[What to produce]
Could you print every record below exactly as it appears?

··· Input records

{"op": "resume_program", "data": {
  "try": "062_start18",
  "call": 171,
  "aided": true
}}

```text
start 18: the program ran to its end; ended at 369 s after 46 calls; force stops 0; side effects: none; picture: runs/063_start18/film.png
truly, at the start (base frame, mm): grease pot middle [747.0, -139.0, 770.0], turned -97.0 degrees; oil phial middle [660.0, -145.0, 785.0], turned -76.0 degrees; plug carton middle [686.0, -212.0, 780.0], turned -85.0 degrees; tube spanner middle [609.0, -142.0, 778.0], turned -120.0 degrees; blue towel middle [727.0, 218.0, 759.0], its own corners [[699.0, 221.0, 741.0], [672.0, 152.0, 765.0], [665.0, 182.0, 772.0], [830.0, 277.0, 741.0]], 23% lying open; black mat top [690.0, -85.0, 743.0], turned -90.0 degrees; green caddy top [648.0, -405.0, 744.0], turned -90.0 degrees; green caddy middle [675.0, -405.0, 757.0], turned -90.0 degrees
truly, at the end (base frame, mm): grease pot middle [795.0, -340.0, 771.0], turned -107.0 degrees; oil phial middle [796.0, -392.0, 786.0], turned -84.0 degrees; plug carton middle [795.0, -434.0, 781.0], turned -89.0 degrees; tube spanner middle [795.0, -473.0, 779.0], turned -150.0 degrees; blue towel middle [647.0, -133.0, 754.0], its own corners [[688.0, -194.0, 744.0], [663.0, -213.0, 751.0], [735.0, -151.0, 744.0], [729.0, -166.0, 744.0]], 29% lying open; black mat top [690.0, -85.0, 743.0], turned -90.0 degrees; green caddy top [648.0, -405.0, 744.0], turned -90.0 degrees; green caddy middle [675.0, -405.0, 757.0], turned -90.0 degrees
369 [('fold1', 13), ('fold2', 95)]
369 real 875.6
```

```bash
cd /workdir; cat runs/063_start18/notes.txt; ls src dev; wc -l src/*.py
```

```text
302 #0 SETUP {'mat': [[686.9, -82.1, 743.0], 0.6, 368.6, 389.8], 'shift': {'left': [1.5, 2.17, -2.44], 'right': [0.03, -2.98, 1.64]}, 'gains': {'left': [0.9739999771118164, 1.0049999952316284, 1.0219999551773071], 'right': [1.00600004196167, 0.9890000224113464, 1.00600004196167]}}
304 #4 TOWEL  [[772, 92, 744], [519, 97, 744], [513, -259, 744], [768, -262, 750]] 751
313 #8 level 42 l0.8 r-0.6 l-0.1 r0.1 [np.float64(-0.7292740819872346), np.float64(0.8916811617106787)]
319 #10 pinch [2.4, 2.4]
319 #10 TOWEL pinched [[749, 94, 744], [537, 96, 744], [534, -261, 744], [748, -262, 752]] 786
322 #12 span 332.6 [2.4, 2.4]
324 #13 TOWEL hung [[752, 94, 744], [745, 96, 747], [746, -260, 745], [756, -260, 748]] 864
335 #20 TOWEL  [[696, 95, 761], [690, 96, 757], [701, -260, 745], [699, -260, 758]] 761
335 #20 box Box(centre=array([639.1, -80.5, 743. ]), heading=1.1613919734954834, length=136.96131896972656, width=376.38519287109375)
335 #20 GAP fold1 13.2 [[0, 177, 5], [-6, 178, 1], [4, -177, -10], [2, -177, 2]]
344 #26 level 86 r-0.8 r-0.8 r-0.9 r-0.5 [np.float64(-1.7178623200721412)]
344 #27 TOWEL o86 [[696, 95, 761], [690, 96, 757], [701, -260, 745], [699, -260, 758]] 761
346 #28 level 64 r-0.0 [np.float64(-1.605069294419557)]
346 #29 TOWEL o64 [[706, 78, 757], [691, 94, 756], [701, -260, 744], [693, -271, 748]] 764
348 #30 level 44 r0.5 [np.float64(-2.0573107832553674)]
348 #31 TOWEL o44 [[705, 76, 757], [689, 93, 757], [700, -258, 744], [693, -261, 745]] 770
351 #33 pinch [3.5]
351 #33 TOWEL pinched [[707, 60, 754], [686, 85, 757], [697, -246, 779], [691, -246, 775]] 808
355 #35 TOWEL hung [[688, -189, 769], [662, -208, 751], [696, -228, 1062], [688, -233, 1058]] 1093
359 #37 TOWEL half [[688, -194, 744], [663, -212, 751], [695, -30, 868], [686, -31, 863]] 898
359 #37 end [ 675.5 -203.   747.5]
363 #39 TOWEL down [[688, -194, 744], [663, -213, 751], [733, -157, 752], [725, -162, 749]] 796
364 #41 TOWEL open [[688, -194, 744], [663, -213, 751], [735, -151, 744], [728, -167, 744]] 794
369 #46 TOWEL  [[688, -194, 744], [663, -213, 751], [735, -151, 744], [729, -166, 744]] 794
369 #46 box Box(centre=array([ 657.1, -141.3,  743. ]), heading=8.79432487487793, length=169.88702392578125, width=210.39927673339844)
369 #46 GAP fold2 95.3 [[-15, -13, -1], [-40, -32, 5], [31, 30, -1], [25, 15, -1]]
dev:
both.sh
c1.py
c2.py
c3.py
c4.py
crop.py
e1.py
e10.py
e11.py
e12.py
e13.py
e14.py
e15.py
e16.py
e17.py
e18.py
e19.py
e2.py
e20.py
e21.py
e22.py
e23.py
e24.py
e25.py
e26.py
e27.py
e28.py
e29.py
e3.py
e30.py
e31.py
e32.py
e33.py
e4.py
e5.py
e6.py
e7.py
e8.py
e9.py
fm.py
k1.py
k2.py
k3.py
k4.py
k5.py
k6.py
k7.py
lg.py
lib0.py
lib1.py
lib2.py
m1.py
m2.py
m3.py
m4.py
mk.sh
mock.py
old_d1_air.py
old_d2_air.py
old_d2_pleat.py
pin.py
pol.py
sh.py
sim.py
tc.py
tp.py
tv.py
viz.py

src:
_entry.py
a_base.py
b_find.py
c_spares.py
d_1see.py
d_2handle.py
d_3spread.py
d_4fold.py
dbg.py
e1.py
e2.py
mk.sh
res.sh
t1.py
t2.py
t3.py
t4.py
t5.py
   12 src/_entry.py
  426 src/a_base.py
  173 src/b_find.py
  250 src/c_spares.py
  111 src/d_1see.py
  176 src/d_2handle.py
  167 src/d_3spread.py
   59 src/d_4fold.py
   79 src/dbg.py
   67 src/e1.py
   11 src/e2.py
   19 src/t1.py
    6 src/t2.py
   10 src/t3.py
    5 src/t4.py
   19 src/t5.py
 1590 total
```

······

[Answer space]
{"op": "resume_program", "data": {
  "try": "062_start18",
  "call": 171,
  "aided": true
}}

```text
start 18: the program ran to its end; ended at 369 s after 46 calls; force stops 0; side effects: none; picture: runs/063_start18/film.png
truly, at the start (base frame, mm): grease pot middle [747.0, -139.0, 770.0], turned -97.0 degrees; oil phial middle [660.0, -145.0, 785.0], turned -76.0 degrees; plug carton middle [686.0, -212.0, 780.0], turned -85.0 degrees; tube spanner middle [609.0, -142.0, 778.0], turned -120.0 degrees; blue towel middle [727.0, 218.0, 759.0], its own corners [[699.0, 221.0, 741.0], [672.0, 152.0, 765.0], [665.0, 182.0, 772.0], [830.0, 277.0, 741.0]], 23% lying open; black mat top [690.0, -85.0, 743.0], turned -90.0 degrees; green caddy top [648.0, -405.0, 744.0], turned -90.0 degrees; green caddy middle [675.0, -405.0, 757.0], turned -90.0 degrees
truly, at the end (base frame, mm): grease pot middle [795.0, -340.0, 771.0], turned -107.0 degrees; oil phial middle [796.0, -392.0, 786.0], turned -84.0 degrees; plug carton middle [795.0, -434.0, 781.0], turned -89.0 degrees; tube spanner middle [795.0, -473.0, 779.0], turned -150.0 degrees; blue towel middle [647.0, -133.0, 754.0], its own corners [[688.0, -194.0, 744.0], [663.0, -213.0, 751.0], [735.0, -151.0, 744.0], [729.0, -166.0, 744.0]], 29% lying open; black mat top [690.0, -85.0, 743.0], turned -90.0 degrees; green caddy top [648.0, -405.0, 744.0], turned -90.0 degrees; green caddy middle [675.0, -405.0, 757.0], turned -90.0 degrees
369 [('fold1', 13), ('fold2', 95)]
369 real 875.6
```

```bash
cd /workdir; cat runs/063_start18/notes.txt; ls src dev; wc -l src/*.py
```

```text
302 #0 SETUP {'mat': [[686.9, -82.1, 743.0], 0.6, 368.6, 389.8], 'shift': {'left': [1.5, 2.17, -2.44], 'right': [0.03, -2.98, 1.64]}, 'gains': {'left': [0.9739999771118164, 1.0049999952316284, 1.0219999551773071], 'right': [1.00600004196167, 0.9890000224113464, 1.00600004196167]}}
304 #4 TOWEL  [[772, 92, 744], [519, 97, 744], [513, -259, 744], [768, -262, 750]] 751
313 #8 level 42 l0.8 r-0.6 l-0.1 r0.1 [np.float64(-0.7292740819872346), np.float64(0.8916811617106787)]
319 #10 pinch [2.4, 2.4]
319 #10 TOWEL pinched [[749, 94, 744], [537, 96, 744], [534, -261, 744], [748, -262, 752]] 786
322 #12 span 332.6 [2.4, 2.4]
324 #13 TOWEL hung [[752, 94, 744], [745, 96, 747], [746, -260, 745], [756, -260, 748]] 864
335 #20 TOWEL  [[696, 95, 761], [690, 96, 757], [701, -260, 745], [699, -260, 758]] 761
335 #20 box Box(centre=array([639.1, -80.5, 743. ]), heading=1.1613919734954834, length=136.96131896972656, width=376.38519287109375)
335 #20 GAP fold1 13.2 [[0, 177, 5], [-6, 178, 1], [4, -177, -10], [2, -177, 2]]
344 #26 level 86 r-0.8 r-0.8 r-0.9 r-0.5 [np.float64(-1.7178623200721412)]
344 #27 TOWEL o86 [[696, 95, 761], [690, 96, 757], [701, -260, 745], [699, -260, 758]] 761
346 #28 level 64 r-0.0 [np.float64(-1.605069294419557)]
346 #29 TOWEL o64 [[706, 78, 757], [691, 94, 756], [701, -260, 744], [693, -271, 748]] 764
348 #30 level 44 r0.5 [np.float64(-2.0573107832553674)]
348 #31 TOWEL o44 [[705, 76, 757], [689, 93, 757], [700, -258, 744], [693, -261, 745]] 770
351 #33 pinch [3.5]
351 #33 TOWEL pinched [[707, 60, 754], [686, 85, 757], [697, -246, 779], [691, -246, 775]] 808
355 #35 TOWEL hung [[688, -189, 769], [662, -208, 751], [696, -228, 1062], [688, -233, 1058]] 1093
359 #37 TOWEL half [[688, -194, 744], [663, -212, 751], [695, -30, 868], [686, -31, 863]] 898
359 #37 end [ 675.5 -203.   747.5]
363 #39 TOWEL down [[688, -194, 744], [663, -213, 751], [733, -157, 752], [725, -162, 749]] 796
364 #41 TOWEL open [[688, -194, 744], [663, -213, 751], [735, -151, 744], [728, -167, 744]] 794
369 #46 TOWEL  [[688, -194, 744], [663, -213, 751], [735, -151, 744], [729, -166, 744]] 794
369 #46 box Box(centre=array([ 657.1, -141.3,  743. ]), heading=8.79432487487793, length=169.88702392578125, width=210.39927673339844)
369 #46 GAP fold2 95.3 [[-15, -13, -1], [-40, -32, 5], [31, 30, -1], [25, 15, -1]]
dev:
both.sh
c1.py
c2.py
c3.py
c4.py
crop.py
e1.py
e10.py
e11.py
e12.py
e13.py
e14.py
e15.py
e16.py
e17.py
e18.py
e19.py
e2.py
e20.py
e21.py
e22.py
e23.py
e24.py
e25.py
e26.py
e27.py
e28.py
e29.py
e3.py
e30.py
e31.py
e32.py
e33.py
e4.py
e5.py
e6.py
e7.py
e8.py
e9.py
fm.py
k1.py
k2.py
k3.py
k4.py
k5.py
k6.py
k7.py
lg.py
lib0.py
lib1.py
lib2.py
m1.py
m2.py
m3.py
m4.py
mk.sh
mock.py
old_d1_air.py
old_d2_air.py
old_d2_pleat.py
pin.py
pol.py
sh.py
sim.py
tc.py
tp.py
tv.py
viz.py

src:
_entry.py
a_base.py
b_find.py
c_spares.py
d_1see.py
d_2handle.py
d_3spread.py
d_4fold.py
dbg.py
e1.py
e2.py
mk.sh
res.sh
t1.py
t2.py
t3.py
t4.py
t5.py
   12 src/_entry.py
  426 src/a_base.py
  173 src/b_find.py
  250 src/c_spares.py
  111 src/d_1see.py
  176 src/d_2handle.py
  167 src/d_3spread.py
   59 src/d_4fold.py
   79 src/dbg.py
   67 src/e1.py
   11 src/e2.py
   19 src/t1.py
    6 src/t2.py
   10 src/t3.py
    5 src/t4.py
   19 src/t5.py
 1590 total
```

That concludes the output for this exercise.